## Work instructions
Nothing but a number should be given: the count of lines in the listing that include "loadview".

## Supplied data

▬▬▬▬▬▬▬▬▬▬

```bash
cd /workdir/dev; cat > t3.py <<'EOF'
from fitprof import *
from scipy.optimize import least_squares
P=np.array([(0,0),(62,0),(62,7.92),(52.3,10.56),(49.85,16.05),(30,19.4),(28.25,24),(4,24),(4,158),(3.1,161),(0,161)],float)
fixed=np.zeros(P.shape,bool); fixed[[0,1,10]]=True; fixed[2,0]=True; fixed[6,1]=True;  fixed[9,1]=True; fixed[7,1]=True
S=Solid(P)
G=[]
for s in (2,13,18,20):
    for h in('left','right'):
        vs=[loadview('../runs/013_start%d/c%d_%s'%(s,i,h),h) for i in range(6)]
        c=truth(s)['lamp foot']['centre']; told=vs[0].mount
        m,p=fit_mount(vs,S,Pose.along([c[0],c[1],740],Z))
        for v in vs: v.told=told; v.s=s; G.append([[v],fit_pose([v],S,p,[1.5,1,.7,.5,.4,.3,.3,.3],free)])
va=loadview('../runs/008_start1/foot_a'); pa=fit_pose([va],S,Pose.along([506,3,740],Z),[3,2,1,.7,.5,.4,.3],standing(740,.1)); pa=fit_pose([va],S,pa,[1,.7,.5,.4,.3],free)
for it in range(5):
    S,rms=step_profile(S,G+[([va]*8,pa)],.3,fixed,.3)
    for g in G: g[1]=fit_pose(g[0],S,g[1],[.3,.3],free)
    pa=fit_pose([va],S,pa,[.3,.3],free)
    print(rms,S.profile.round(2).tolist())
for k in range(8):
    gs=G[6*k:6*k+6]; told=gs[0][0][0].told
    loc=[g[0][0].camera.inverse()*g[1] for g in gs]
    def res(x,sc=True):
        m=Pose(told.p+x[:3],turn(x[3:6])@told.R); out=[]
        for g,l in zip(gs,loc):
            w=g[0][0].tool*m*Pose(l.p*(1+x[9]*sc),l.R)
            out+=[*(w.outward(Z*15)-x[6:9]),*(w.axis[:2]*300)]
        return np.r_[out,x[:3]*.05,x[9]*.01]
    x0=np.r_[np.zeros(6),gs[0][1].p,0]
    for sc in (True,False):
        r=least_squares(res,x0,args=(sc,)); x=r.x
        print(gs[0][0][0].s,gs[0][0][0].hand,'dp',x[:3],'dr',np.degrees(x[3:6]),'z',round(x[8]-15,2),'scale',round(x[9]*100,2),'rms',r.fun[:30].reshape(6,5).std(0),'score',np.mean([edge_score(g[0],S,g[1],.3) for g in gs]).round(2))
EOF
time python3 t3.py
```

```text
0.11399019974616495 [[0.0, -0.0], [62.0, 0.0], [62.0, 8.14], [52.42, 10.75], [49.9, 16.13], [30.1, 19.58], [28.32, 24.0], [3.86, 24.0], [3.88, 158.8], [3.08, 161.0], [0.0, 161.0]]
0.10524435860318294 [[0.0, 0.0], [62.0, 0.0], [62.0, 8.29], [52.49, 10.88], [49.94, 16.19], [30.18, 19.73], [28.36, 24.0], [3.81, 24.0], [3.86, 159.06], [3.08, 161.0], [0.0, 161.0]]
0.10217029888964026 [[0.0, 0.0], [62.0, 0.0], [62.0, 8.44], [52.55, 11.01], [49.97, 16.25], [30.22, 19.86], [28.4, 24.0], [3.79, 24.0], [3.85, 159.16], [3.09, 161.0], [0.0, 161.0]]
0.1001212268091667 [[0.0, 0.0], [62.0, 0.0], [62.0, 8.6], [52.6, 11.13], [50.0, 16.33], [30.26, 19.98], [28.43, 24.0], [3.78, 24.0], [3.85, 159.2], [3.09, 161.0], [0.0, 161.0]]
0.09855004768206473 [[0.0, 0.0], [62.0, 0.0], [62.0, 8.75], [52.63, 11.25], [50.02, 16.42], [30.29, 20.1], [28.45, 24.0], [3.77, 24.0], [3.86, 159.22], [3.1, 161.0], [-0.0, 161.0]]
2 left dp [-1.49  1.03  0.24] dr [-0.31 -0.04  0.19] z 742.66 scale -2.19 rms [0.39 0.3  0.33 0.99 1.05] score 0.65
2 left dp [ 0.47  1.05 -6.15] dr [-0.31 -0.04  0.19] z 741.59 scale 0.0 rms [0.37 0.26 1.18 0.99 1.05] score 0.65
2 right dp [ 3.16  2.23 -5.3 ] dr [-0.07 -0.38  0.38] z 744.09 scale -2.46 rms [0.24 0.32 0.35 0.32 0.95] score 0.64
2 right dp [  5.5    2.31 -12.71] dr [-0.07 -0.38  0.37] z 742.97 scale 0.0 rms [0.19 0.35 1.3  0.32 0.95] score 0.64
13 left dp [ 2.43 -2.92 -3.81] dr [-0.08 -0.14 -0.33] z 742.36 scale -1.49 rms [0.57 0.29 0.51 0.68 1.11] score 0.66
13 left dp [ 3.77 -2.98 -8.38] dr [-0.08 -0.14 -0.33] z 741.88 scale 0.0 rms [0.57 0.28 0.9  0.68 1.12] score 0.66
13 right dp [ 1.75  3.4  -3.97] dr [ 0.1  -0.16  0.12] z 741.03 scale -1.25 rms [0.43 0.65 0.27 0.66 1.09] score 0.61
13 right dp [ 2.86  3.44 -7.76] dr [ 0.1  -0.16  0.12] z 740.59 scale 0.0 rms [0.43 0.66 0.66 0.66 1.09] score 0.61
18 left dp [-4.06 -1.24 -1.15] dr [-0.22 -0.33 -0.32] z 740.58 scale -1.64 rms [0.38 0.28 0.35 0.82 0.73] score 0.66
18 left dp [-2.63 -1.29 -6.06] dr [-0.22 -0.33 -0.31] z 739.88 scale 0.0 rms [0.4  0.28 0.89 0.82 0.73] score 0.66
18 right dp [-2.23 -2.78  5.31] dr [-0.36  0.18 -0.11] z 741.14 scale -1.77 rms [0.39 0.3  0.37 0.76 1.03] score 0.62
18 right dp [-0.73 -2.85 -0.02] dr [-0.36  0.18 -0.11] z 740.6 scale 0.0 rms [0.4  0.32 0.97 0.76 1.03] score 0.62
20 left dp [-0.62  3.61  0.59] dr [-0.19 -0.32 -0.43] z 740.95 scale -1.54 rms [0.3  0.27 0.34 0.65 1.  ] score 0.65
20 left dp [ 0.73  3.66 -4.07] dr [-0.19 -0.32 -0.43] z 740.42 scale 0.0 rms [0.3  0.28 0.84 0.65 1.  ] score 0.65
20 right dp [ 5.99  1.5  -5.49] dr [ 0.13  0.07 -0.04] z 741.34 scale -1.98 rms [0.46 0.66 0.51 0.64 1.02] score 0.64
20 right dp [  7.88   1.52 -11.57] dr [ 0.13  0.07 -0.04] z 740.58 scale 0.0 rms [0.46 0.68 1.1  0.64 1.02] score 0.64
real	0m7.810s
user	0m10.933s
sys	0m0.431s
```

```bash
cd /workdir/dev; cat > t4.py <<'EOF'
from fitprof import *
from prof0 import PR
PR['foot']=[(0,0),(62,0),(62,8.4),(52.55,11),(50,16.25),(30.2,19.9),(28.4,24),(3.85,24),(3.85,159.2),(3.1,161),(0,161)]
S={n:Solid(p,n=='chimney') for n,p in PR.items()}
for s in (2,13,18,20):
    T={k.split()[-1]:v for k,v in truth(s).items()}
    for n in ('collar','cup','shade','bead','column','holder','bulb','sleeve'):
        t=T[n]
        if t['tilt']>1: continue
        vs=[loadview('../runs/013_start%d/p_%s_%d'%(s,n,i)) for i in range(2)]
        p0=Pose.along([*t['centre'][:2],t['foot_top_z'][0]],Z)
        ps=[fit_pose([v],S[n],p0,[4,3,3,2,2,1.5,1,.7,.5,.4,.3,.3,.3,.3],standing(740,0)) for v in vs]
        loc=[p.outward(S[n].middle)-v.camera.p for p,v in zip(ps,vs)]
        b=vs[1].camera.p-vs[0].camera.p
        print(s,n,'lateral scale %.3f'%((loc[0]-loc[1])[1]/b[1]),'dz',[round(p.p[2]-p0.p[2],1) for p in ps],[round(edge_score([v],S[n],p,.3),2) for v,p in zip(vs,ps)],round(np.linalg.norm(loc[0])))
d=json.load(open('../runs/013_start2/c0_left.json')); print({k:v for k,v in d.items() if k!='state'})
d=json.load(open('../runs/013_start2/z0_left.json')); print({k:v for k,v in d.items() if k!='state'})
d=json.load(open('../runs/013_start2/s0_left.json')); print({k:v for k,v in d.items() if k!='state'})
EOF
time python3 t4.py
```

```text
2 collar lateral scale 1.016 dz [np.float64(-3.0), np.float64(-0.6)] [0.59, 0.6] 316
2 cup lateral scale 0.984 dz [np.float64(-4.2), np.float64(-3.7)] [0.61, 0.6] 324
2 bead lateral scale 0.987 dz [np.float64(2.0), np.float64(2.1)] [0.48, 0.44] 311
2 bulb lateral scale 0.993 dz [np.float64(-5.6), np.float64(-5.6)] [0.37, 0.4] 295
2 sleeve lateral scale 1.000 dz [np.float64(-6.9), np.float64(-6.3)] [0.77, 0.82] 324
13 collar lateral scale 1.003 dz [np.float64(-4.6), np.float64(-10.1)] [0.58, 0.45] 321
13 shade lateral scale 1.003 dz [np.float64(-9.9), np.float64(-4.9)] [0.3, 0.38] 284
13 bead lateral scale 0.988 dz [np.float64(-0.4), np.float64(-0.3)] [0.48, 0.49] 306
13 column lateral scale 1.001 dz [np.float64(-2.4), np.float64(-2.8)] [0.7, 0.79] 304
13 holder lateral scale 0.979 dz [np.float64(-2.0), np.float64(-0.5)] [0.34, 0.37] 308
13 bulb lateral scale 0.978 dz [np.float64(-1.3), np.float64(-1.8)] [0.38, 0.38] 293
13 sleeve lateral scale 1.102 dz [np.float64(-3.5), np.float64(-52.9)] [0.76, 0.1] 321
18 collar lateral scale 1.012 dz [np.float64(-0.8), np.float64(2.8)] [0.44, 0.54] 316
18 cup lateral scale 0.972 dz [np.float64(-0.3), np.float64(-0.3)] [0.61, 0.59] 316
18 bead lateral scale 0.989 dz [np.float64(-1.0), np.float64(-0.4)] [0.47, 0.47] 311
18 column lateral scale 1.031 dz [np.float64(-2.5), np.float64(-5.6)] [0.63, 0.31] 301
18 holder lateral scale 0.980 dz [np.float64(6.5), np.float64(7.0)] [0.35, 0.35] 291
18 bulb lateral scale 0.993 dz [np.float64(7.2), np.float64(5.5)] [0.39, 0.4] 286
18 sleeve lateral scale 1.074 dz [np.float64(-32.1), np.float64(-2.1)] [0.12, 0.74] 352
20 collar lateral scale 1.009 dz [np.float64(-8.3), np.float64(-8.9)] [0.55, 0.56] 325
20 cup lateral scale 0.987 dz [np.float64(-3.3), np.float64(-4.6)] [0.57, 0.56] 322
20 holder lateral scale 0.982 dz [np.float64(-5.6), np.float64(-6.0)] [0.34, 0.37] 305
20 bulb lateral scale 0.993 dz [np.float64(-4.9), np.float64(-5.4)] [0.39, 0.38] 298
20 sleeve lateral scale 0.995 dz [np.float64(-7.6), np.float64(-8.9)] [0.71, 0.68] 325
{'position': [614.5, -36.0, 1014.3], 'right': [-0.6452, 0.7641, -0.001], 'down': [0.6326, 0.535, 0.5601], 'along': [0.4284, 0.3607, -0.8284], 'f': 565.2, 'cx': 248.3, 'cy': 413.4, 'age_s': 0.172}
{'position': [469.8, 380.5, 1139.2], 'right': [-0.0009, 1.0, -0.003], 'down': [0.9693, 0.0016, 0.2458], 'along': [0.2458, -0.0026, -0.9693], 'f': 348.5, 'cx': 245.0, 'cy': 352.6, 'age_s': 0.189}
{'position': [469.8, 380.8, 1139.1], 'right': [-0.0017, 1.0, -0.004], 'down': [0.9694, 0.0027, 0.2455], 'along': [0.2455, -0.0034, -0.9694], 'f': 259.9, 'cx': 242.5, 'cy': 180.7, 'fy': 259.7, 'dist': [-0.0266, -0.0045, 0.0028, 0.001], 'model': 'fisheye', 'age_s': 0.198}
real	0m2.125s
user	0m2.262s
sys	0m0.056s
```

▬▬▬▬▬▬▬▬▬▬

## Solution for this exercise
3